This guest post is by Marjorie Clayman of Clayman Advertising.

There are a lot of things that shows like Friends didn’t warn teens and twenty-somethings about. For example, you seldom saw, on any episode, scenes where the characters’ bodies randomly decided to become overweight or broken down. Monica and Chandler never said, “Yippee! A Saturday! More time to do work!” They certainly didn’t hint that sitting down to watch The Muppet Show for nostalgia’s sake would inspire a blog post. Life is full of surprises!

A lot of people, just like me, have been revisiting the original Muppet Show, which is available on DVD now. What is most interesting about checking back with Kermit, Miss Piggy, Fozzie, and the rest of the muppets is that you discover that the show has an entirely new but equally brilliant meaning when you watch it as an adult. Somehow, Jim Henson was able to create a show that works as well for toddlers as it does for adults.

This kind of nuanced, multi-level storytelling can also convert a good blog into a great one. Here are some ideas on how to blog Muppet Show-style.

Begin on the surface

How did The Muppet Show work for kids? Well, as a kid, how could you not fall in love with the-ultra cute Fozzie Bear and Rowlf the dog? How could you not admire Kermit’s tiny flailing arms and Miss Piggy’s penchant for punching everyone out?

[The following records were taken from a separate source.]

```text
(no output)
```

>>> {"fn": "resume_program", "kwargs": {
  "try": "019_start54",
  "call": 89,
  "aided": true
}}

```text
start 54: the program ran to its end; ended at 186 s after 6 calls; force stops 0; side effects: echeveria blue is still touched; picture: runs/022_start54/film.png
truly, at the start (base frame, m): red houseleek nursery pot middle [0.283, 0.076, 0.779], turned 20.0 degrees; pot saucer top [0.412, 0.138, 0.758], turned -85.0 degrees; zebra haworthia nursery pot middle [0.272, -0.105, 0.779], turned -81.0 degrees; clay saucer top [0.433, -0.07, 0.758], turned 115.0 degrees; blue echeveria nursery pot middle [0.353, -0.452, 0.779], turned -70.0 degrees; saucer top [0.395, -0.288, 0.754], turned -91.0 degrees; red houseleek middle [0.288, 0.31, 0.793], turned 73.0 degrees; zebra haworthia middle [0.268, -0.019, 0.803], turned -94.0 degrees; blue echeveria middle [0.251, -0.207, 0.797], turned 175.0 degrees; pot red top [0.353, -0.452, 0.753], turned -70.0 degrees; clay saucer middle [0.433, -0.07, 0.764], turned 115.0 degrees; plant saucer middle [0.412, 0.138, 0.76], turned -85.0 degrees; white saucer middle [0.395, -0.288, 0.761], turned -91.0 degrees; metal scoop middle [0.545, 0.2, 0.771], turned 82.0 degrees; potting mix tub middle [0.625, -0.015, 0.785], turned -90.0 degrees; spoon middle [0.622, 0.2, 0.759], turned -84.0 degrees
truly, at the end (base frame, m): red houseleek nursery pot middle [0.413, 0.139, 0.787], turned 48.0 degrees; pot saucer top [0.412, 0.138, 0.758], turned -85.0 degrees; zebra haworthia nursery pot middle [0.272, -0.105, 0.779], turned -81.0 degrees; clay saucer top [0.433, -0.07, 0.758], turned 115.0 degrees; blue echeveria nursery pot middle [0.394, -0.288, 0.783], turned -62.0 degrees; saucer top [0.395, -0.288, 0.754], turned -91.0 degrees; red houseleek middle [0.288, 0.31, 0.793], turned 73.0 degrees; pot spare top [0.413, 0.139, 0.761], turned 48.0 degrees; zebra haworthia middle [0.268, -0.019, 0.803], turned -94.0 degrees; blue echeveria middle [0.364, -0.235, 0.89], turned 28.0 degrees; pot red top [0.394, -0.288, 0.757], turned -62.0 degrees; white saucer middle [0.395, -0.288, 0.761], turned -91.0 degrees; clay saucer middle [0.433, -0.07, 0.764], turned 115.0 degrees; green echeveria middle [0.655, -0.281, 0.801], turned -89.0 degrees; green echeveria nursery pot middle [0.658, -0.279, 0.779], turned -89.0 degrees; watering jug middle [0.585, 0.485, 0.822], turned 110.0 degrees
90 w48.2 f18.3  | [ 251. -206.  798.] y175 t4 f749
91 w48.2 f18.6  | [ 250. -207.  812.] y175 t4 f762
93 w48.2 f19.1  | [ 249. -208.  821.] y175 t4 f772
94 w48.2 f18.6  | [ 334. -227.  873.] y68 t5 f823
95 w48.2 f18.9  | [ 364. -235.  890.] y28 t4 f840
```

As a blogger, cuteness will probably not work for you unless your target audience is kids. However, what you can concentrate on is the group of people who pass by your blog by chance. They don’t know you, they aren’t connected with you on Twitter or Facebook, but they end up at your blog anyway. How can you entice these people to stick around? You could try:

  • using a conversational tone so that they feel welcome right away
  • using strong images that help emphasize key points in your blogs
  • using a highly legible font and enough spacing so that your blog is easy to read.

Just as adults are not turned off by the cuteness of the muppets (I still melt when I see Kermit’s nephew Robin), your regular readers will not be turned away by efforts like these.

Be conscious of your audience

One of the most masterful aspects of The Muppet Show is that Henson and his team were able to write jokes that were horrible, and then they made fun of their own jokes in their script. The horrible jokes probably are hilarious to kids, and adults appreciate the fact that the writers aren’t huffing and puffing as if they’re sending out the best comedy sketches ever.

When writing a blog, the challenge is not entertaining kids and adults; rather, it is making sure that people familiar and unfamiliar with your subject matter find your blog valuable. How can you accomplish this goal?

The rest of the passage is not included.